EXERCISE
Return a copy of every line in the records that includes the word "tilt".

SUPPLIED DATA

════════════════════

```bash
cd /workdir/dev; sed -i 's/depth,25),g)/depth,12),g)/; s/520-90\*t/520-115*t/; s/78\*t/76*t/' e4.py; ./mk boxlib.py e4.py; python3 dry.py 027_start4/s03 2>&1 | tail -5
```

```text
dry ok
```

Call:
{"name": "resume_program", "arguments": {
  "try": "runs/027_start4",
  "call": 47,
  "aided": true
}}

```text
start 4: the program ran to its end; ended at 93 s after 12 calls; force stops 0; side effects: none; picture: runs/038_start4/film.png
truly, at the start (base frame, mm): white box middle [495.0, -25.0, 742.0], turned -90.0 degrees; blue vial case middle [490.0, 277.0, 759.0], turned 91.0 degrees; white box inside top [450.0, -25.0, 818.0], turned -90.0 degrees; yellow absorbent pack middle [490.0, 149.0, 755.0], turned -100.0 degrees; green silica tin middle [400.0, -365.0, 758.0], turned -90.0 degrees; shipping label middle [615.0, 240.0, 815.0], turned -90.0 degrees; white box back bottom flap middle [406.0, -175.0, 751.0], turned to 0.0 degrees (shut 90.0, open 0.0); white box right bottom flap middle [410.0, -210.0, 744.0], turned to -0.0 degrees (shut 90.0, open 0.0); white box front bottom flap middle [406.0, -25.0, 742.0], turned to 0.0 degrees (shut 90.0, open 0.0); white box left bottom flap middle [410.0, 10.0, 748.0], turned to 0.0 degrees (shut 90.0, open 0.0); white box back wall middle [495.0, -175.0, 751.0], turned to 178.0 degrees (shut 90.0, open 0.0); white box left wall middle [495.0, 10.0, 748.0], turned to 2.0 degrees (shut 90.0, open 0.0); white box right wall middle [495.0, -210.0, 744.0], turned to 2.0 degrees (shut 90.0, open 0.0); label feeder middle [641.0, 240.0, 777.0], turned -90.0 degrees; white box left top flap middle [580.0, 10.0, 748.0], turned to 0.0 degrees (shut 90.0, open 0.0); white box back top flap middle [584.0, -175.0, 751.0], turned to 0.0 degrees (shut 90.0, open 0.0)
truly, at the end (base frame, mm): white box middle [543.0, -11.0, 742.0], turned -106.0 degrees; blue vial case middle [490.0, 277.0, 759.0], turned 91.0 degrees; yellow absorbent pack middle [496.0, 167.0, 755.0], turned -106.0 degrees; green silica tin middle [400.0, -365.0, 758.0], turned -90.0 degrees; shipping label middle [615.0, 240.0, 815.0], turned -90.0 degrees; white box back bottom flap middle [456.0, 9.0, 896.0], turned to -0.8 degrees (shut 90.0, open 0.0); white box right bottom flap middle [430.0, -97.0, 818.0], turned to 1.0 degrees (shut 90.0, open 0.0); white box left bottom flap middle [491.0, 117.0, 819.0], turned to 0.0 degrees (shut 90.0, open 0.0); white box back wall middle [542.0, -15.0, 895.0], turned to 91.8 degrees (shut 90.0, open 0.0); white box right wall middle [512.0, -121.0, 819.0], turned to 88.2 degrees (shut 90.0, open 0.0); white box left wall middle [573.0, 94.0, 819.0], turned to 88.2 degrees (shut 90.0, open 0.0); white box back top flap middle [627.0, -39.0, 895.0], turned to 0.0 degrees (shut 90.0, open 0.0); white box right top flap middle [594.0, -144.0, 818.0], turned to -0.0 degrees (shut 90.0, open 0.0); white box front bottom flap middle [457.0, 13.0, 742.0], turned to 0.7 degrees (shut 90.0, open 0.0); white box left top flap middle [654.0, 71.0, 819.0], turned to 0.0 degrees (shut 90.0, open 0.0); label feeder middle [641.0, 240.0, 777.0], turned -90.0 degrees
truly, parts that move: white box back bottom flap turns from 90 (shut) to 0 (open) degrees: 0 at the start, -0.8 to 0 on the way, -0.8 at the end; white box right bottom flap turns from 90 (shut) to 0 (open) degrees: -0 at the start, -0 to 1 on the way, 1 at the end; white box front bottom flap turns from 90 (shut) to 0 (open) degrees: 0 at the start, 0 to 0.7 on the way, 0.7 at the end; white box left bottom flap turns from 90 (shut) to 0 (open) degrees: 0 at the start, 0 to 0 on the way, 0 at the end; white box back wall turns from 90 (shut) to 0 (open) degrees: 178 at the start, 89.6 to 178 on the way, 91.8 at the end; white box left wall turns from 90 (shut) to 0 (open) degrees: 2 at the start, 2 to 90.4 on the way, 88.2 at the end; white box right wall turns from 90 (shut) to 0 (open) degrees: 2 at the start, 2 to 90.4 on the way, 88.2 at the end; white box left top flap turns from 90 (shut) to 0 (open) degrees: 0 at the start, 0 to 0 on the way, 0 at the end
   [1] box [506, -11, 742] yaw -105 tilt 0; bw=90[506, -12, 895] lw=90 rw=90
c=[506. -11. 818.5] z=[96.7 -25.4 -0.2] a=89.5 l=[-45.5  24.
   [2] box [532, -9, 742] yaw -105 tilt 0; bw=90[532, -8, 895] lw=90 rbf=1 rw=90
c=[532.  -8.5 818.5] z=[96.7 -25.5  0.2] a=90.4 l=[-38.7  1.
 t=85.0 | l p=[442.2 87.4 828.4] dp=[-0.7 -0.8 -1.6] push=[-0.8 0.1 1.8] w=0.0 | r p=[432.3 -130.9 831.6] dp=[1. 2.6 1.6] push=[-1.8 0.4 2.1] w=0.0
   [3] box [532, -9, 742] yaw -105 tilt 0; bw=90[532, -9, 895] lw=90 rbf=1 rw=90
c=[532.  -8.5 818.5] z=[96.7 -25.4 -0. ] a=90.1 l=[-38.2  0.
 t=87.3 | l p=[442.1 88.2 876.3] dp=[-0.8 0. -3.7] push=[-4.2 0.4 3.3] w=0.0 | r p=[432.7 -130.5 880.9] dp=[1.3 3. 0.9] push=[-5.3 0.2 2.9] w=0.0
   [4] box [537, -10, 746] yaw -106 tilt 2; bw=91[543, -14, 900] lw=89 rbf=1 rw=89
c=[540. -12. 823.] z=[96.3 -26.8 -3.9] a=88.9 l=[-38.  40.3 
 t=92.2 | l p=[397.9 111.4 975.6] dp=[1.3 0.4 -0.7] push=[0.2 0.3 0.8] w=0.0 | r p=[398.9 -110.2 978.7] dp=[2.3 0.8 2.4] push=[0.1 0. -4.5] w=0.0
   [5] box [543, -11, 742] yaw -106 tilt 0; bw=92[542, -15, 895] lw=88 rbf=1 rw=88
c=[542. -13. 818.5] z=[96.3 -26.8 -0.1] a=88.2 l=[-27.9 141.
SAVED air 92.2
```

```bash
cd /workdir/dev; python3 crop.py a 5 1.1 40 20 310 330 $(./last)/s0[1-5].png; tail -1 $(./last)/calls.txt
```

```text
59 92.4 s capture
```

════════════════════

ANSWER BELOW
   [1] box [506, -11, 742] yaw -105 tilt 0; bw=90[506, -12, 895] lw=90 rw=90
   [2] box [532, -9, 742] yaw -105 tilt 0; bw=90[532, -8, 895] lw=90 rbf=1 rw=90
   [3] box [532, -9, 742] yaw -105 tilt 0; bw=90[532, -9, 895] lw=90 rbf=1 rw=90
   [4] box [537, -10, 746] yaw -106 tilt 2; bw=91[543, -14, 900] lw=89 rbf=1 rw=89
   [5] box [543, -11, 742] yaw -106 tilt 0; bw=92[542, -15, 895] lw=88 rbf=1 rw=88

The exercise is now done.